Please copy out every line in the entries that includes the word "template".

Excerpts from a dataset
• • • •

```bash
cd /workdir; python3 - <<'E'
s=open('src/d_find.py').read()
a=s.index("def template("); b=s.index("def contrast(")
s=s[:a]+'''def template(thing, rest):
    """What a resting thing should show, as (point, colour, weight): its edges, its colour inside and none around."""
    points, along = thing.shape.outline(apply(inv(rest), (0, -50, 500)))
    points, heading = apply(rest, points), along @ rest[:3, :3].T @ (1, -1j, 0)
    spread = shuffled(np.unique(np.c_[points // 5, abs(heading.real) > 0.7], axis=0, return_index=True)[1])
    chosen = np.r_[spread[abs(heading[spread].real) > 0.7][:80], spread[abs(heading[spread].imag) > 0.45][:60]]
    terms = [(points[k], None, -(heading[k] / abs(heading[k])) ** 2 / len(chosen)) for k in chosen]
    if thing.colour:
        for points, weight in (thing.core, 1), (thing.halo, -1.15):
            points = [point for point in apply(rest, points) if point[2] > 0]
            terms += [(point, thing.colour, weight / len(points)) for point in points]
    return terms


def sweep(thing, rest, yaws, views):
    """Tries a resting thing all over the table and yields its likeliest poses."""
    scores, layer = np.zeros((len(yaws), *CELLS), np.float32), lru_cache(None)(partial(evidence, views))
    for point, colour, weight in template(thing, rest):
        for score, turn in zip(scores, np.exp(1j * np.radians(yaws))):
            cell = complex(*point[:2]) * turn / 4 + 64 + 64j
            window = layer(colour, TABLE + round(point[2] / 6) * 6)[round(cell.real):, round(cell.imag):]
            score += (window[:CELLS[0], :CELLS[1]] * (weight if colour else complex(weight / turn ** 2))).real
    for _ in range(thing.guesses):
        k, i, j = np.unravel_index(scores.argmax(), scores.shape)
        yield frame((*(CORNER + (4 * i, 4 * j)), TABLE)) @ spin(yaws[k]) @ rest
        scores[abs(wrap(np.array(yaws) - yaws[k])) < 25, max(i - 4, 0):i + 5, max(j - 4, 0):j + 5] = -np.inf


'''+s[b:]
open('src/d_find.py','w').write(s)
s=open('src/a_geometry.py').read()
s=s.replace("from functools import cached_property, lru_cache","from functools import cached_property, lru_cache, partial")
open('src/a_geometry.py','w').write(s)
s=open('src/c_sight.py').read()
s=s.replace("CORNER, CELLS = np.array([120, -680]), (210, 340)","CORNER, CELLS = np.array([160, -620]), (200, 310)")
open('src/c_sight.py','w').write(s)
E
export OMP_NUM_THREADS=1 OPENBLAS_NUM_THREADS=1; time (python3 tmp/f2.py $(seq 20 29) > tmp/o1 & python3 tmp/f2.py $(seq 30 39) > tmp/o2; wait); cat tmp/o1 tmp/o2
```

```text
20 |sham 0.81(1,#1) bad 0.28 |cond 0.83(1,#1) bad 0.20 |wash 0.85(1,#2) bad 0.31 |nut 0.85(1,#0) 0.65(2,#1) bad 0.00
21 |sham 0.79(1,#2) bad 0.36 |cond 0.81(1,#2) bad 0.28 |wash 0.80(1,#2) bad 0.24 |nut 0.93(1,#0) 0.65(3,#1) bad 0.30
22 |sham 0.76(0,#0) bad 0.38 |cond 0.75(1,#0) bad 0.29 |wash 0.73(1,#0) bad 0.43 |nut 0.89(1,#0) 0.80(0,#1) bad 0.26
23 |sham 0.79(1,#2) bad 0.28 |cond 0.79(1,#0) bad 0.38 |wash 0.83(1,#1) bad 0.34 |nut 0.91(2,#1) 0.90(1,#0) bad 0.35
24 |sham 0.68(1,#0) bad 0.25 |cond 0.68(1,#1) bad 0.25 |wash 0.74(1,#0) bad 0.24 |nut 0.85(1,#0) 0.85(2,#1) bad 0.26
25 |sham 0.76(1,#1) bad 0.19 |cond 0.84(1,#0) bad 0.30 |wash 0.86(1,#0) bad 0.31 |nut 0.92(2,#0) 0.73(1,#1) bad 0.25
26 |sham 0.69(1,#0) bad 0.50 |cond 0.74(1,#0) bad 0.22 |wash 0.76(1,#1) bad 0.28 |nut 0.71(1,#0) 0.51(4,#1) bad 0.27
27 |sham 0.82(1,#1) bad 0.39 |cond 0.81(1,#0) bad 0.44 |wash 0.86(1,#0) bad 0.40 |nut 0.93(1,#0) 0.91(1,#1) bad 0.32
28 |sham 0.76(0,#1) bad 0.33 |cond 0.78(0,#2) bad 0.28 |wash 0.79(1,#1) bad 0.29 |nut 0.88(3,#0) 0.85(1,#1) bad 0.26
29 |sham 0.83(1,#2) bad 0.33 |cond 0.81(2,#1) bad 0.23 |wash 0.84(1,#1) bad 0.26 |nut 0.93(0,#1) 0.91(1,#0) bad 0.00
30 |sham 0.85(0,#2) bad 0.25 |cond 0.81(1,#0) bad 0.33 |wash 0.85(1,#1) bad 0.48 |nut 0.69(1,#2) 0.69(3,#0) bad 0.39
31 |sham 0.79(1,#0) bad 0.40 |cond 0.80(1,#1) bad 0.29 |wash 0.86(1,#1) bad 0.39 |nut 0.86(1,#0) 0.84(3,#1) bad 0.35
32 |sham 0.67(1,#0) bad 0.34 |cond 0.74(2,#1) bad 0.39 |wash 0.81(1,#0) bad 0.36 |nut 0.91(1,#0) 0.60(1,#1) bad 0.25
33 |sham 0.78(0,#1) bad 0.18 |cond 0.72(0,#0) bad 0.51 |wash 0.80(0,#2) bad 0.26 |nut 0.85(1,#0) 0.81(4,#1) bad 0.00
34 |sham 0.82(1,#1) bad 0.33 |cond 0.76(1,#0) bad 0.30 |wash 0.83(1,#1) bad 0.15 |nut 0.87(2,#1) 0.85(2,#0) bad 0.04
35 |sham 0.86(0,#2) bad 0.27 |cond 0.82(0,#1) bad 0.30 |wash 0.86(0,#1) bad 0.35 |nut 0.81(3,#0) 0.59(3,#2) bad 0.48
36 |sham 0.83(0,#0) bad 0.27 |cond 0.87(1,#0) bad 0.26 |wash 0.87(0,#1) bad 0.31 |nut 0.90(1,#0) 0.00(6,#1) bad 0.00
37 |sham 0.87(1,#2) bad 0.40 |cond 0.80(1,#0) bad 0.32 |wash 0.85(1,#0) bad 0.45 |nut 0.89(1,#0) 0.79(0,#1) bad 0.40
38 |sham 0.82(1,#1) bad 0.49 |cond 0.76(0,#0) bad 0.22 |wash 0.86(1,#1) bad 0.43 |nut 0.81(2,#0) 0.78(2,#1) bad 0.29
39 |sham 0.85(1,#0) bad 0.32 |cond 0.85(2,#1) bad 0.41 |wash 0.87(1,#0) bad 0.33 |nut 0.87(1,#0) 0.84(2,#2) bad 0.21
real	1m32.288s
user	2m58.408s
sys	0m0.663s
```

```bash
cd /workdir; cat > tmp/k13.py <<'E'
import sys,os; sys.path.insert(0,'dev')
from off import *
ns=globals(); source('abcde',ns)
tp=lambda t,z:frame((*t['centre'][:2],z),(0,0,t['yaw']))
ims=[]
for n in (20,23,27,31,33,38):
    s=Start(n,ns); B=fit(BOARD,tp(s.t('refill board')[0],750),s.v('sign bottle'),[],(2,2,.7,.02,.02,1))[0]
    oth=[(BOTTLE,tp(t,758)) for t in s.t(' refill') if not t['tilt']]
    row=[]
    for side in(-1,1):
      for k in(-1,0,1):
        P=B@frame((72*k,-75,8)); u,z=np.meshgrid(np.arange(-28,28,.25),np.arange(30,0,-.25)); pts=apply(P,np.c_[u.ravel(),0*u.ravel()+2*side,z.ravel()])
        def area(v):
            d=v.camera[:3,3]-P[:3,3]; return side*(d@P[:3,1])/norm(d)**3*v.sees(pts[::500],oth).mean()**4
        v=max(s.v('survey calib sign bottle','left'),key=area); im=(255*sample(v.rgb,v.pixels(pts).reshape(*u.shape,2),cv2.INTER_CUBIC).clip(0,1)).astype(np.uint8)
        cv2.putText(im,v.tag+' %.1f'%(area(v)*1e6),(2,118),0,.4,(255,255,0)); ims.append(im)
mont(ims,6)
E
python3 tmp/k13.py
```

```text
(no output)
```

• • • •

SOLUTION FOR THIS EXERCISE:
a=s.index("def template("); b=s.index("def contrast(")
s=s[:a]+'''def template(thing, rest):
    for point, colour, weight in template(thing, rest):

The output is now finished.